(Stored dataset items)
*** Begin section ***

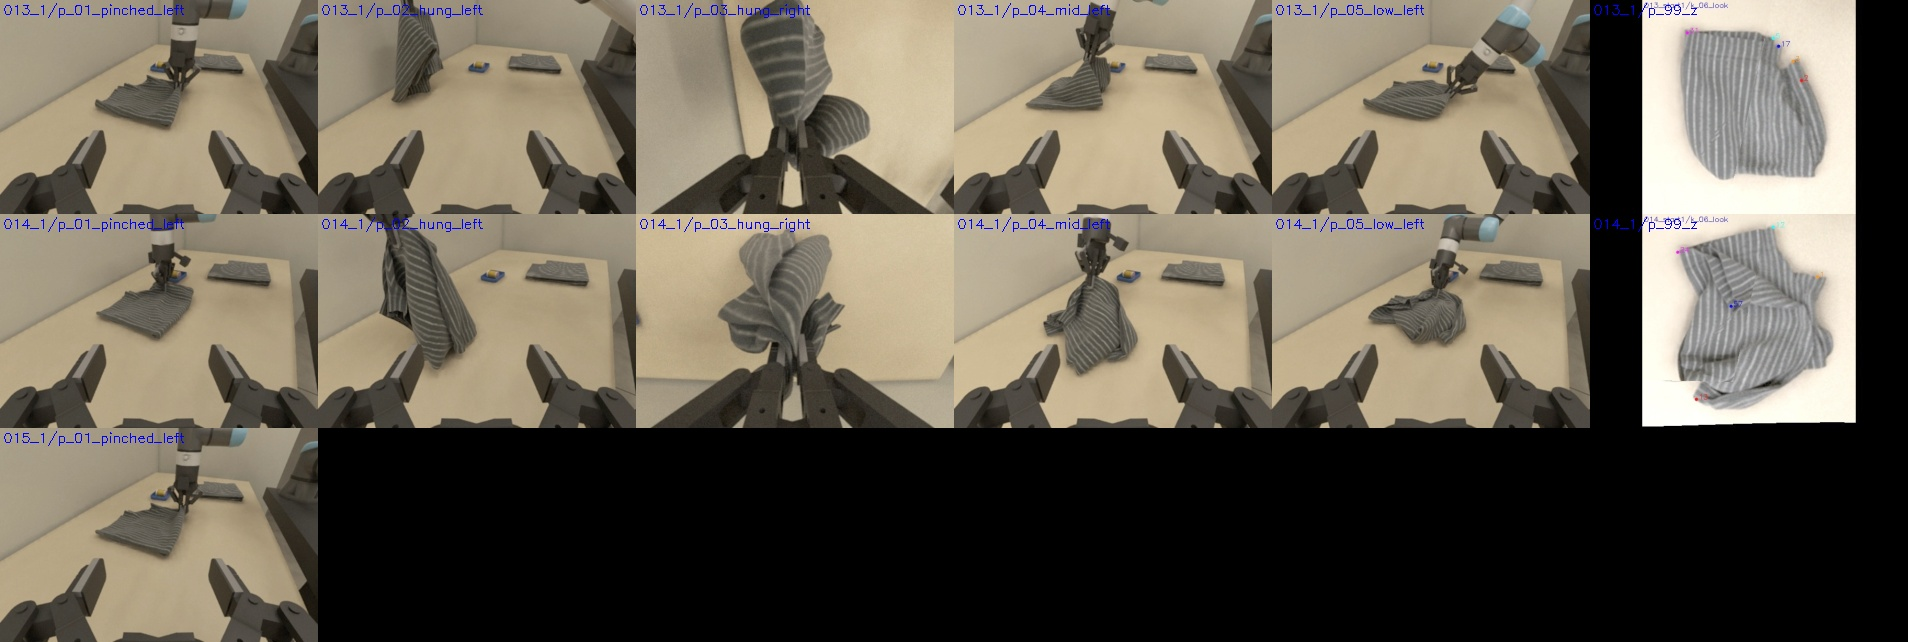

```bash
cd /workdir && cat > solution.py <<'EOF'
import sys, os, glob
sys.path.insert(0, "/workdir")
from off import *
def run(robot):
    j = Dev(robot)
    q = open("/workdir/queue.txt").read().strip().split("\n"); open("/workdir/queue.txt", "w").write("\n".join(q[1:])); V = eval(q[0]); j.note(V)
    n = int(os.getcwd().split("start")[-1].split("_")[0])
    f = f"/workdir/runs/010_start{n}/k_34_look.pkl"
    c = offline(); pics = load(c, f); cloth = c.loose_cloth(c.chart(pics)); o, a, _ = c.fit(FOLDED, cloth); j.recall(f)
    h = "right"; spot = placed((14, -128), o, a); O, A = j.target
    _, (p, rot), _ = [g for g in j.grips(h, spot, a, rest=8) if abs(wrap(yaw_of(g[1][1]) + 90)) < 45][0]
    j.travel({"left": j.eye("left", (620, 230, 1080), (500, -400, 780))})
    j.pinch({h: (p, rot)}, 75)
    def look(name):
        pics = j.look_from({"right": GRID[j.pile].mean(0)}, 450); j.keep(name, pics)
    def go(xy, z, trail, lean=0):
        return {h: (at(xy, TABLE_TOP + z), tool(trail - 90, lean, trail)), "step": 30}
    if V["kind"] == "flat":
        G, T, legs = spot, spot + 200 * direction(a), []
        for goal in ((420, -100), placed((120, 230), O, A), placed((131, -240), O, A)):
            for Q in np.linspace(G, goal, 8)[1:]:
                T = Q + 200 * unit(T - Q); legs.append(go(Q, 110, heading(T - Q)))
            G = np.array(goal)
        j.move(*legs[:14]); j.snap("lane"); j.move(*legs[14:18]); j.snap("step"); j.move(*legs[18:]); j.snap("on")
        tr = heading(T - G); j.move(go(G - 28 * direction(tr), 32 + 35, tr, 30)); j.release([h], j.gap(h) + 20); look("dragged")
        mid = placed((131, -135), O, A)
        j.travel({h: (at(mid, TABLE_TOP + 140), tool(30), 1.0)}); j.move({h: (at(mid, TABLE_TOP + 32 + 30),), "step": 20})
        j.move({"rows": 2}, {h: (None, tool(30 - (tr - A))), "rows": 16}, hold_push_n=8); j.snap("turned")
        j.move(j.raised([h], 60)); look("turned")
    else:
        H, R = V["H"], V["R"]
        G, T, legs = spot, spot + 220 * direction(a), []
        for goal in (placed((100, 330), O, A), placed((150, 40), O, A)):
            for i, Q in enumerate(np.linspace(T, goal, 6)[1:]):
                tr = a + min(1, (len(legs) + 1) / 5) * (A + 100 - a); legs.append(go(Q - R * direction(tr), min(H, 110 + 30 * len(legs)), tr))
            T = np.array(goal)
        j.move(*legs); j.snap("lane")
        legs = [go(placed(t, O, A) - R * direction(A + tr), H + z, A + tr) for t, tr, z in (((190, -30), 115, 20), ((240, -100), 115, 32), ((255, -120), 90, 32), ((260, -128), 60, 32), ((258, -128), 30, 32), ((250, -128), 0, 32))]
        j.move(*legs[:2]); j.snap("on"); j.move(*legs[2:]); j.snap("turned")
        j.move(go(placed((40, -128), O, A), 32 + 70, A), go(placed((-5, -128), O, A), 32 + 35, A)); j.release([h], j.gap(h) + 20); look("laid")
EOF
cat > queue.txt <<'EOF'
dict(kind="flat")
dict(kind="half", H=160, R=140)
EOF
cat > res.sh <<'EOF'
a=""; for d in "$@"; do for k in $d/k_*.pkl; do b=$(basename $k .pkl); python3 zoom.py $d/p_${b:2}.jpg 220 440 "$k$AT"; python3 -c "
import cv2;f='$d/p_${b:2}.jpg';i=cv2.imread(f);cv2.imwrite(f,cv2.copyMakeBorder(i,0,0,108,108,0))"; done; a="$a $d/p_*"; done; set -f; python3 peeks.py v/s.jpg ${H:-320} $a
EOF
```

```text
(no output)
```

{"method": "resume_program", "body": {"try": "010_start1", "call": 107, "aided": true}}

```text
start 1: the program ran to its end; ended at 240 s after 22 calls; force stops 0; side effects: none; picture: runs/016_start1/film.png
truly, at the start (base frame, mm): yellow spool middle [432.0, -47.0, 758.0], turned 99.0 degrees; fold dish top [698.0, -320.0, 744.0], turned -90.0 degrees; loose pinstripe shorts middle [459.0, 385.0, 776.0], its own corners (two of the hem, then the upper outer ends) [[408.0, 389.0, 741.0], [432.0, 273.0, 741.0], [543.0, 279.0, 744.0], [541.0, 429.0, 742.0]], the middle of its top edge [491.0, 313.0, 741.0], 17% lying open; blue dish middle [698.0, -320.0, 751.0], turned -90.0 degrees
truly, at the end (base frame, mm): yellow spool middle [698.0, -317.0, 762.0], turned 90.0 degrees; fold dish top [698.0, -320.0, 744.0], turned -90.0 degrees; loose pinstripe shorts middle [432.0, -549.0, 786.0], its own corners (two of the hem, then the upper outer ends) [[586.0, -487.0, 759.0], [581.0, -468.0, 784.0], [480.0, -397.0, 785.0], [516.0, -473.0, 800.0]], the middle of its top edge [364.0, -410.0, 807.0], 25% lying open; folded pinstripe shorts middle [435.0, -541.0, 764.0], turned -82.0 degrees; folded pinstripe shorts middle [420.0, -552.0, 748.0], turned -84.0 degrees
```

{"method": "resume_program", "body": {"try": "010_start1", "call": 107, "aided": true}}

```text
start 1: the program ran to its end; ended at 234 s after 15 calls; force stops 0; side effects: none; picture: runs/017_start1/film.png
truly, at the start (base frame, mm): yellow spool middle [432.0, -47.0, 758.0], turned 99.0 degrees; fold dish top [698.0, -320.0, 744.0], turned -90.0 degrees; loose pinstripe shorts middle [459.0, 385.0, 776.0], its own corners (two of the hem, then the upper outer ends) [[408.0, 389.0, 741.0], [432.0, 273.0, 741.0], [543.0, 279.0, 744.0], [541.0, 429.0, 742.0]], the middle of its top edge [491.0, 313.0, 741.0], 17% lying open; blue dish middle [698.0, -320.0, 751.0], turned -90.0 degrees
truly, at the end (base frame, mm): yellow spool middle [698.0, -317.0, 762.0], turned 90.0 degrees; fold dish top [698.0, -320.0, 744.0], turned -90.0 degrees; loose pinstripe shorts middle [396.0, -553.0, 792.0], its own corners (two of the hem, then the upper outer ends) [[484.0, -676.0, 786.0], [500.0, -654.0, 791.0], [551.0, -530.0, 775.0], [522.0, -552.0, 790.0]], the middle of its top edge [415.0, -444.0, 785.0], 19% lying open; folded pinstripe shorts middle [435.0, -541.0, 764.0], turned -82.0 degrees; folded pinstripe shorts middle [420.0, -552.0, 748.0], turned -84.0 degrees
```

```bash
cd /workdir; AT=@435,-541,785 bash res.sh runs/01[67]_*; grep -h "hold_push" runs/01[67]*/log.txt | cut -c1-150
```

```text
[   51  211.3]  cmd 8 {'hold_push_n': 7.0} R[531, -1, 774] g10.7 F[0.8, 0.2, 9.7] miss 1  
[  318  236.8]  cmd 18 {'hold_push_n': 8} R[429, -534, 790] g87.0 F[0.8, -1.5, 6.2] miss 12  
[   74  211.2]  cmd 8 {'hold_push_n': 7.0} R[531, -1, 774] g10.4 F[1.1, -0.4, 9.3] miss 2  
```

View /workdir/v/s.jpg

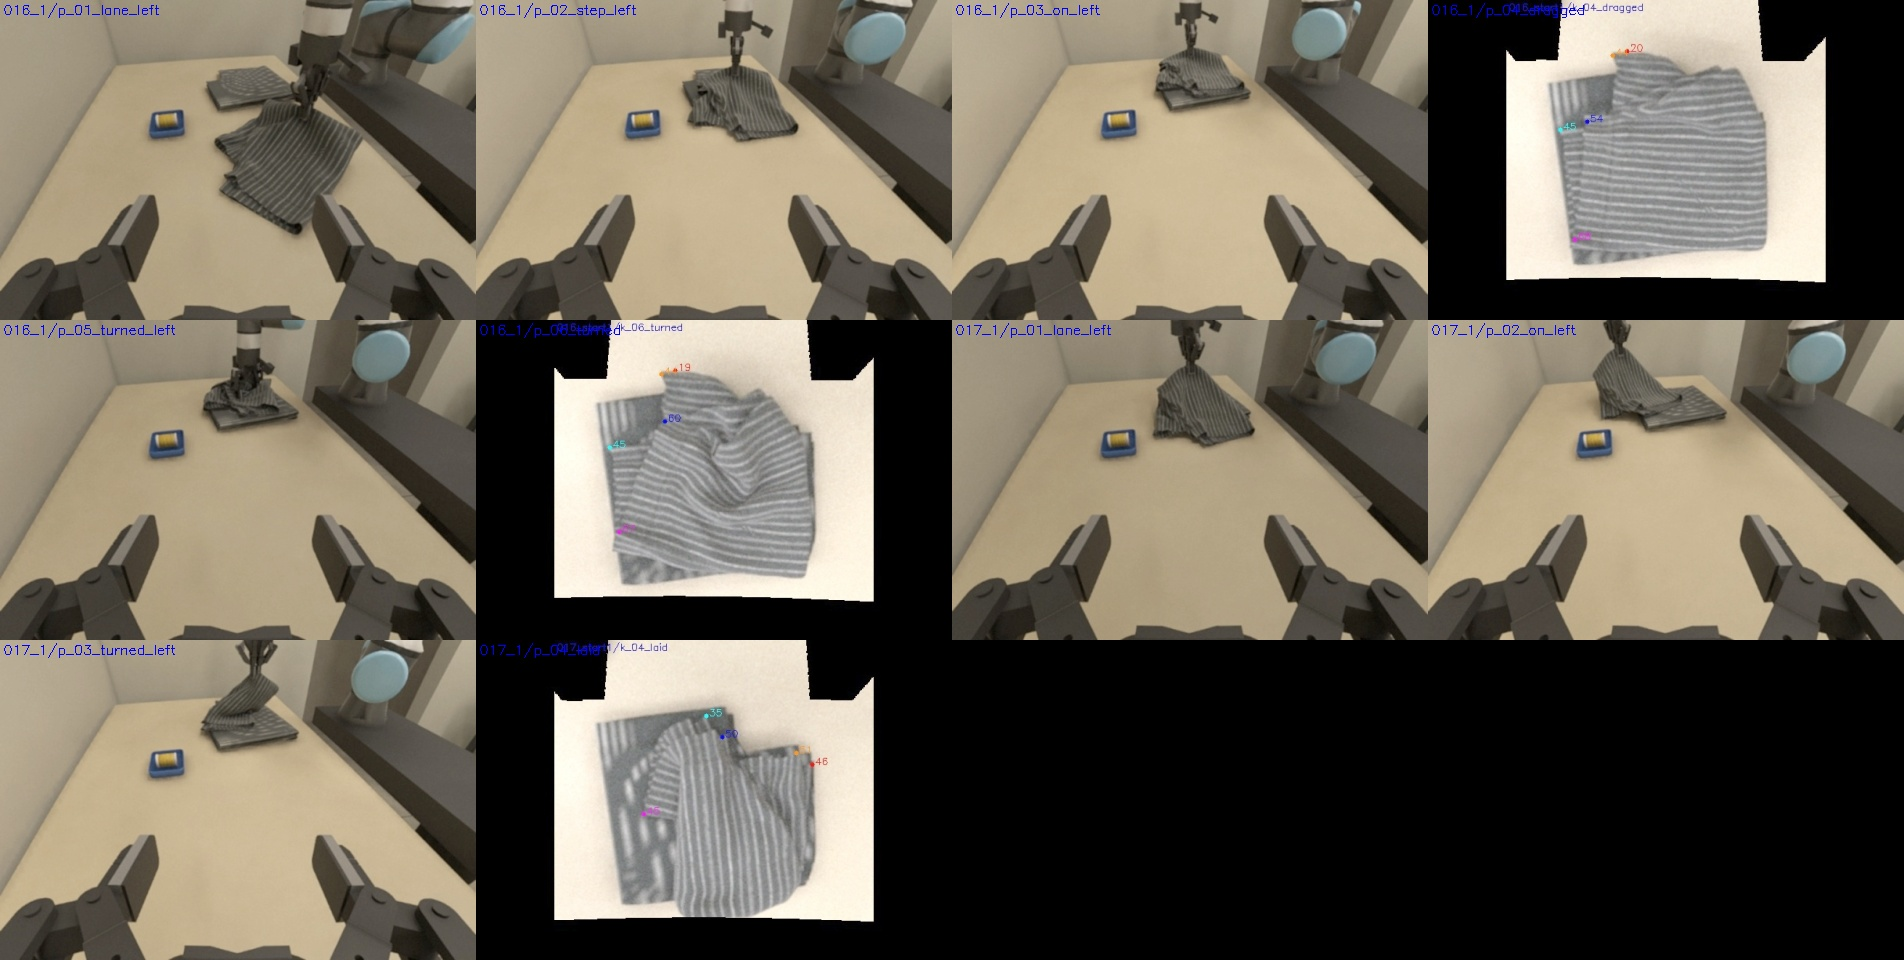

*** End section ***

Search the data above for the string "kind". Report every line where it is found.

    if V["kind"] == "flat":
dict(kind="flat")
dict(kind="half", H=160, R=140)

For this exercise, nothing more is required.